The number of job openings rose to 3.4 million in September, up from 3.1 million in August, providing a bit of good news for the job market and continuing an upward trend established at the end of the recession, according to government data released today.
The Job Openings and Labor Turnover Summary from the Bureau of Labor Statistics provides a glimmer of good news in an era of high unemployment, but the news might not be good enough to roust American consumers out of their current malaise.

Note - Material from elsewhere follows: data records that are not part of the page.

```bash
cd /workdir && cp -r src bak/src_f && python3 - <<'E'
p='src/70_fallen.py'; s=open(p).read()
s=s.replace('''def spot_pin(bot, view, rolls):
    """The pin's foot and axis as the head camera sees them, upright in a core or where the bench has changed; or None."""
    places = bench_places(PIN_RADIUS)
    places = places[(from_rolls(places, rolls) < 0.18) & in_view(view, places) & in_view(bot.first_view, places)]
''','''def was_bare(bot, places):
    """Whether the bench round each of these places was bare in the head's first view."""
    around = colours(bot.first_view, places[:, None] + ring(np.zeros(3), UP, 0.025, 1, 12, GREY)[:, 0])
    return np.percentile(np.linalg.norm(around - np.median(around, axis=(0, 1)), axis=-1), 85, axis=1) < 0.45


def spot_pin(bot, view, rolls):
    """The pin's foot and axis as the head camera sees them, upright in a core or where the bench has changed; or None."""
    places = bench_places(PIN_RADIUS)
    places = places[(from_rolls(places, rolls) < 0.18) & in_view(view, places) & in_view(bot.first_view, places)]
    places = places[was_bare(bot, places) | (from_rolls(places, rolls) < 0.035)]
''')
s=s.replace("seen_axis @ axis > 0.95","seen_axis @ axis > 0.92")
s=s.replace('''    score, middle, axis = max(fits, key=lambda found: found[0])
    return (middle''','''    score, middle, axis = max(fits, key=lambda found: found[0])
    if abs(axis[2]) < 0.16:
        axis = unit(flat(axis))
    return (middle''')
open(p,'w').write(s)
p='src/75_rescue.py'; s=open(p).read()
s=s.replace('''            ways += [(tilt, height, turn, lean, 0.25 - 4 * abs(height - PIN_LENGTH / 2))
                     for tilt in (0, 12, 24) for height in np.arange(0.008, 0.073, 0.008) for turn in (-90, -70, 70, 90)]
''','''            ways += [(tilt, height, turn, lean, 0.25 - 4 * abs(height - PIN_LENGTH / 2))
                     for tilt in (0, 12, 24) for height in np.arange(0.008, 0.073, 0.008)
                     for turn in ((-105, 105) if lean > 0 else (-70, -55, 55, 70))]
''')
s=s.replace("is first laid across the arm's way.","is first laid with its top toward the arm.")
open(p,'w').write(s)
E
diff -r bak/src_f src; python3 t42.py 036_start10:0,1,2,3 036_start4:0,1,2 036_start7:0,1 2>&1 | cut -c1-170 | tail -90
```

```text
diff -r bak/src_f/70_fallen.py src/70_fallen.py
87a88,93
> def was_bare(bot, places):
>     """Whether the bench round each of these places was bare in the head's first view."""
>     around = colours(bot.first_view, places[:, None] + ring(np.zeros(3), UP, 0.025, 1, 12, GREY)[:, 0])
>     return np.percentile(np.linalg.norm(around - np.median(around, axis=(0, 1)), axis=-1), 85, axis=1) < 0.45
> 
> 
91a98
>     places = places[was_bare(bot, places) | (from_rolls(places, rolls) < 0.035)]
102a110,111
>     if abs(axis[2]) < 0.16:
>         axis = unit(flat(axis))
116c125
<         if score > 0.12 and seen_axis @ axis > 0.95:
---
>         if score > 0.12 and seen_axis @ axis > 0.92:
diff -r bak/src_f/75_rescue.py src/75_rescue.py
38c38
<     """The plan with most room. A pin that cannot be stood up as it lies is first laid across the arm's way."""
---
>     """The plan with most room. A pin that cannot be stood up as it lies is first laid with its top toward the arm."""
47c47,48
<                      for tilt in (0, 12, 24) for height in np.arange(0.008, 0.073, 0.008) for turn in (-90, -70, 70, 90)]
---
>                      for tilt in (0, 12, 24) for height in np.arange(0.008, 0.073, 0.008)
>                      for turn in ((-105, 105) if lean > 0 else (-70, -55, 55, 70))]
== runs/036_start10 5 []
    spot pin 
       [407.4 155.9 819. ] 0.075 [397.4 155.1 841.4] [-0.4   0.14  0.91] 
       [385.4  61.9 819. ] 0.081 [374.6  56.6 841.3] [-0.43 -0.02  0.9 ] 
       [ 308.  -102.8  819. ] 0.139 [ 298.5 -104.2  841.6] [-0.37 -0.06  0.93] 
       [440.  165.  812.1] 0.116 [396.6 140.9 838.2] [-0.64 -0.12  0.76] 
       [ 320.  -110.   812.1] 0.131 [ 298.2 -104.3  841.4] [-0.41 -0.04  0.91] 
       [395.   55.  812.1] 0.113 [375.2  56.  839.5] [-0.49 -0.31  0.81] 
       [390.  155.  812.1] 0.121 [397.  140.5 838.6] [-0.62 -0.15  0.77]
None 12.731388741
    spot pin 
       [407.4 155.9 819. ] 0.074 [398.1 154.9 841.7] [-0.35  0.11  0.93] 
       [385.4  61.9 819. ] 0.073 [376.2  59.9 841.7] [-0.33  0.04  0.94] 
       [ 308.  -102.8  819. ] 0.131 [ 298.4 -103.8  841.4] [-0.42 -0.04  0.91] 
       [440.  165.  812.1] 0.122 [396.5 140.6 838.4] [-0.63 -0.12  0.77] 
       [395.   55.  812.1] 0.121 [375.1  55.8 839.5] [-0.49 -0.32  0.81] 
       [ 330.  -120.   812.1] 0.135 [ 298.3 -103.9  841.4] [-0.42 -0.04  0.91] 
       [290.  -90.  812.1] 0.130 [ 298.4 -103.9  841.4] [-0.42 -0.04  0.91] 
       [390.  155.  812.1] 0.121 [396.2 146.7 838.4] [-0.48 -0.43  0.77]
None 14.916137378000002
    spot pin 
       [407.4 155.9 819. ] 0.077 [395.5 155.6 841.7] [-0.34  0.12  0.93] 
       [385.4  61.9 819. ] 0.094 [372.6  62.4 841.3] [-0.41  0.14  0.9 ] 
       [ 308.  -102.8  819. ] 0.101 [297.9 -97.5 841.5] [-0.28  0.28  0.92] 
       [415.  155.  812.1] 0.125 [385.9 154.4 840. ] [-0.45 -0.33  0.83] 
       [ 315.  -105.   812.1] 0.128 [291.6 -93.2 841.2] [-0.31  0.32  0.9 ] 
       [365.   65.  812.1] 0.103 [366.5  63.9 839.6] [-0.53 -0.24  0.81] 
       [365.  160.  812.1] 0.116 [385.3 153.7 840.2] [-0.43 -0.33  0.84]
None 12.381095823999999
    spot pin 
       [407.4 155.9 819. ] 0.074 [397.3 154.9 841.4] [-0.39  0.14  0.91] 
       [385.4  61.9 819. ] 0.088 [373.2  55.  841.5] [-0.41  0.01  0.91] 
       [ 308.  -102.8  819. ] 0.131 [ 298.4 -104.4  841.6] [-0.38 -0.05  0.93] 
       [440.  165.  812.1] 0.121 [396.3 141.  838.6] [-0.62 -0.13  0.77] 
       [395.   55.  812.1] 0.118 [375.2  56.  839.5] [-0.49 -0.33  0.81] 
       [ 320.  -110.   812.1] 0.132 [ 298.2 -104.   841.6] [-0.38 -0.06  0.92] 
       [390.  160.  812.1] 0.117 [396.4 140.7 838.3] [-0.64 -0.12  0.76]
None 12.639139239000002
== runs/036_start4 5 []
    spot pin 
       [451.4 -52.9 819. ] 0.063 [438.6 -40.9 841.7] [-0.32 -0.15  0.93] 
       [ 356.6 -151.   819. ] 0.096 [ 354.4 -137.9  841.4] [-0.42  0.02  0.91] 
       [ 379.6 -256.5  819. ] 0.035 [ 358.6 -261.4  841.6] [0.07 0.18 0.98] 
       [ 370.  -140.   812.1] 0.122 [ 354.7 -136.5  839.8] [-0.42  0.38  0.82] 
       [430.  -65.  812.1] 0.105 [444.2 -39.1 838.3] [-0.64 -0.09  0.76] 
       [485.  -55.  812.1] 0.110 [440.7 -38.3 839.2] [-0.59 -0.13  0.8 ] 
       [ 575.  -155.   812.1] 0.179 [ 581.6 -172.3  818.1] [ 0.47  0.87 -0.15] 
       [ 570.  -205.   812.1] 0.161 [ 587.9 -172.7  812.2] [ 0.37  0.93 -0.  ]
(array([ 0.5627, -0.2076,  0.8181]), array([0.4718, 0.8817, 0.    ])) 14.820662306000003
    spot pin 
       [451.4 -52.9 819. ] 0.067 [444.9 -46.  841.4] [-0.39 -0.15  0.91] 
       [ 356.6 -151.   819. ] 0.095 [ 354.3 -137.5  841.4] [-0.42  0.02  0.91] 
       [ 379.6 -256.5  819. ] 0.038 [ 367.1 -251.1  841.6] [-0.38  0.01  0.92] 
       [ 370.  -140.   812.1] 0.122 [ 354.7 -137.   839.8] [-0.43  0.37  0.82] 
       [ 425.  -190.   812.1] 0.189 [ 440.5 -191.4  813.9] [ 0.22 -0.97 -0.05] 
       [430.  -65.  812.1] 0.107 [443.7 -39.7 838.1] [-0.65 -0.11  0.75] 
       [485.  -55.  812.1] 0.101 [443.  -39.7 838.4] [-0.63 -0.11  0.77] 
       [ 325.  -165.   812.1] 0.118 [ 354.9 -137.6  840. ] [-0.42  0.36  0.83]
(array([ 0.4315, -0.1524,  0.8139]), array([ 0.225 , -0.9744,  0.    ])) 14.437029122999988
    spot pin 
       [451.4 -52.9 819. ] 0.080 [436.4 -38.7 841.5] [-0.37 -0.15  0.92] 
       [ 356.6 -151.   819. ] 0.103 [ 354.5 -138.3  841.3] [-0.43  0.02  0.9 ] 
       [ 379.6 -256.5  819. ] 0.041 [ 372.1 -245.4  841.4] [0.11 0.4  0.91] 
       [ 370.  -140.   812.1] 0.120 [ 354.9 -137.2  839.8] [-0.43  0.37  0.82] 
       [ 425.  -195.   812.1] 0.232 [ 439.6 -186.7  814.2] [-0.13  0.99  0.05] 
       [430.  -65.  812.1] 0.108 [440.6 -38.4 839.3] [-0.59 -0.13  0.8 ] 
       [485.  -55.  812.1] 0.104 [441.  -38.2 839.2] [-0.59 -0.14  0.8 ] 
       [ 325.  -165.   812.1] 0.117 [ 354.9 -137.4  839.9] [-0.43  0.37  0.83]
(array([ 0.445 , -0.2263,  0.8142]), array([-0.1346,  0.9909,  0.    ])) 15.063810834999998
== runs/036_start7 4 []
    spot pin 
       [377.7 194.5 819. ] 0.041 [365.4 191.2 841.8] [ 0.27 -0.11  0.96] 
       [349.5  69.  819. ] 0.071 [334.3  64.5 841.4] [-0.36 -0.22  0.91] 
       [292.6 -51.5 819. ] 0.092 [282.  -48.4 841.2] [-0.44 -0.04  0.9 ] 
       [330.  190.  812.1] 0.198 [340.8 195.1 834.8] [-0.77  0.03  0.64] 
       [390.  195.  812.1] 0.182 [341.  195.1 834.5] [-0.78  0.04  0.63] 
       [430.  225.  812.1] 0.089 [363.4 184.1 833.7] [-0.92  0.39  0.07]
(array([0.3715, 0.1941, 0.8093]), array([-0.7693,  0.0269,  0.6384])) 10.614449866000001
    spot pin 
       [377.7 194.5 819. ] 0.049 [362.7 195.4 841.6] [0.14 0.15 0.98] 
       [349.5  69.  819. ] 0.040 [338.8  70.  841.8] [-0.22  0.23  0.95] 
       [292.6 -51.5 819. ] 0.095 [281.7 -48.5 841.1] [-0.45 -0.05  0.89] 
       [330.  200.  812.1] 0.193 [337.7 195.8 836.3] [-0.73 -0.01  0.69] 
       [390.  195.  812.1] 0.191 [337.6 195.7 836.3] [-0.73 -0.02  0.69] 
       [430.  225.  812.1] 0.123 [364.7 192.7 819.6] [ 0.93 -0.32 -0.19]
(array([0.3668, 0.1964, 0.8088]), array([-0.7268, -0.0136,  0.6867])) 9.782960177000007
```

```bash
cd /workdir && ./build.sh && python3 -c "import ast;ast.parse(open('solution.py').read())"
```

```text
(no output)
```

Job openings for September were 1.2 million higher than the low hit in July 2009, creating a gain of 38 percent since the start of the recession in June 2009, the BLS reported. Despite the improvement, the number of job openings remains below the 4.4 million level that existed at the beginning of the recession in December 2007, supporting the consensus opinion that jobs are being created too slowly to pull the nation out of recession any time soon.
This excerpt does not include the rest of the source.